Before the session: verify both files open correctly, confirm Copilot is available in the Excel ribbon, and pre-load the first workbook to minimize setup time. Walk through the Copilot pane orientation (prompt box, suggestions, Apply/Insert Column buttons) before Lab 1.

Lab 1 — Clean & Structure Raw Financial Data

Clean & Structure a Raw GL Export

⏱️ 15 minutes 🎯 Data transformation & enrichment 📄 Sheet: GLExport

Why This Matters

Every finance team's month starts the same way: a raw data pull from the ERP that needs cleanup before anyone can analyze it. Dates are inconsistent, account codes need mapping to reporting categories, and descriptions are cluttered. This is the kind of repetitive prep work where Copilot saves hours — and where most people don't realize AI can help.

Time comparison

⏳ Manual: 30–45 minutes of formula writing and data manipulation ⚡ With Copilot: 5–8 minutes of prompting and reviewing

Instructor Talking Point

Emphasize that Copilot writes real Excel formulas. After each exercise, have participants click into the new column and check the formula bar. They'll see functions like YEAR(), IF(), and TEXTAFTER() — formulas they can inspect, edit, and learn from.

Open the File

  1. Open Finance-Copilot-Labs-1-3.xlsx from your OneDrive.
  2. Navigate to the "GLExport" sheet tab.
  3. Click the Copilot button in the ribbon to open the Copilot pane.
  4. Take a moment to scan the data — notice the inconsistent date formats, raw account codes, and verbose descriptions. This is typical of what comes out of an ERP.

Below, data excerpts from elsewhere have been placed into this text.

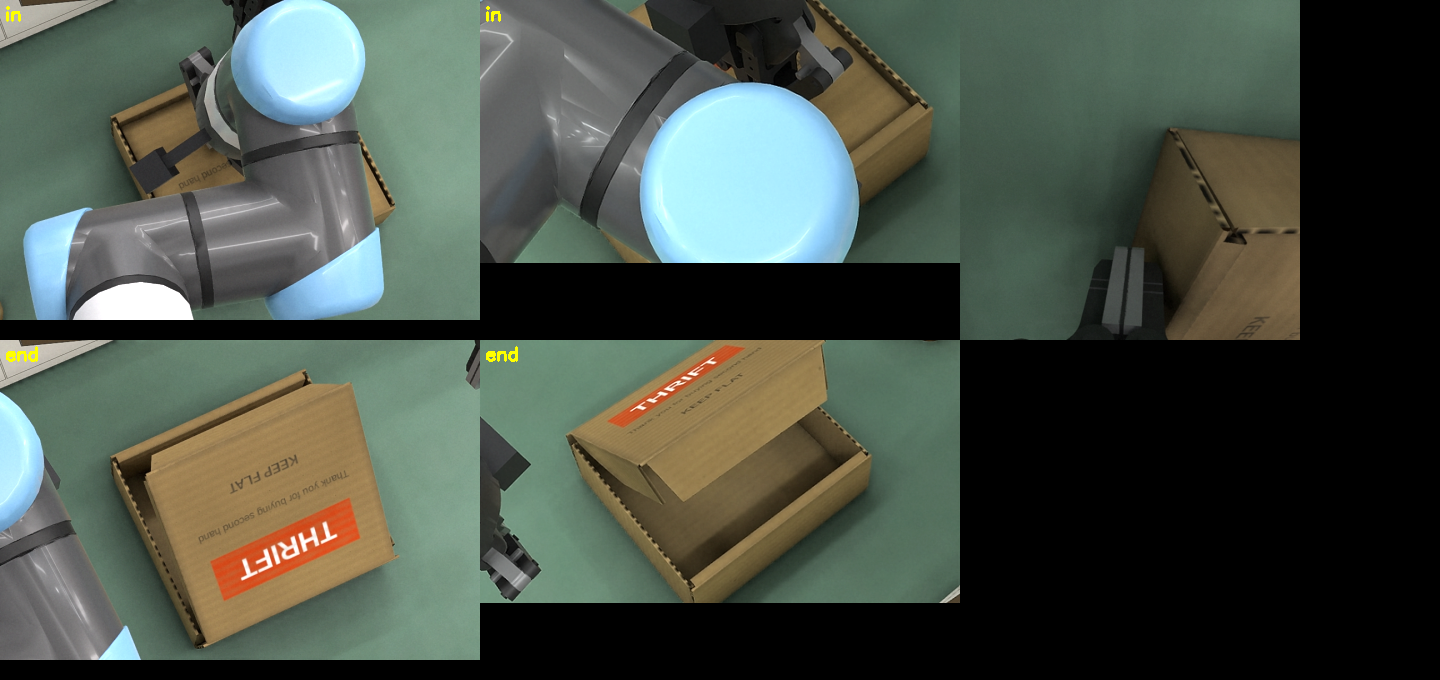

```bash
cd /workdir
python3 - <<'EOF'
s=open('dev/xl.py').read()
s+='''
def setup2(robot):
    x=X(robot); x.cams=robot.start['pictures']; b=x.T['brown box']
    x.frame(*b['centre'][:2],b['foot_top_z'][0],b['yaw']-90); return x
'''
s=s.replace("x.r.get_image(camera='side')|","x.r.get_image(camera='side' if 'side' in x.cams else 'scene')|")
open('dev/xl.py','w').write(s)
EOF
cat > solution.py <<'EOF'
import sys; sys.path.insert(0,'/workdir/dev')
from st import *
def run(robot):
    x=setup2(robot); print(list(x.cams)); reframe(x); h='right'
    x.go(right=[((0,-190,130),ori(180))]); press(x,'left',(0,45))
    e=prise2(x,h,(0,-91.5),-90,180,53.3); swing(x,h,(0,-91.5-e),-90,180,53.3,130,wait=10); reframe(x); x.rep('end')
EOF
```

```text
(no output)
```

1.1 Add Fiscal Year and Fiscal Quarter

Your company's fiscal year starts July 1. You need fiscal period columns for reporting.

📋 Prompt Add a column called "Fiscal Year" based on the Date column. Our fiscal year starts in July — for example, July 2025 through June 2026 is FY2026.

→ Click "Insert Column" to add it.

Now add the quarter:

📋 Prompt Add a column called "Fiscal Quarter" using the Date column. Our fiscal year starts in July, so Jul-Sep is Q1, Oct-Dec is Q2, Jan-Mar is Q3, Apr-Jun is Q4.

→ Click "Insert Column"

What to expect

  • Two new columns: "Fiscal Year" (e.g., FY2026) and "Fiscal Quarter" (e.g., Q3)
  • Each cell contains a formula — click one to see the logic in the formula bar
  • Jan–Mar 2026 entries should show FY2026 / Q3

1.2 Map Account Codes to Reporting Categories

Leadership doesn't read 4-digit account codes — they need categories like "Revenue" and "Operating Expenses."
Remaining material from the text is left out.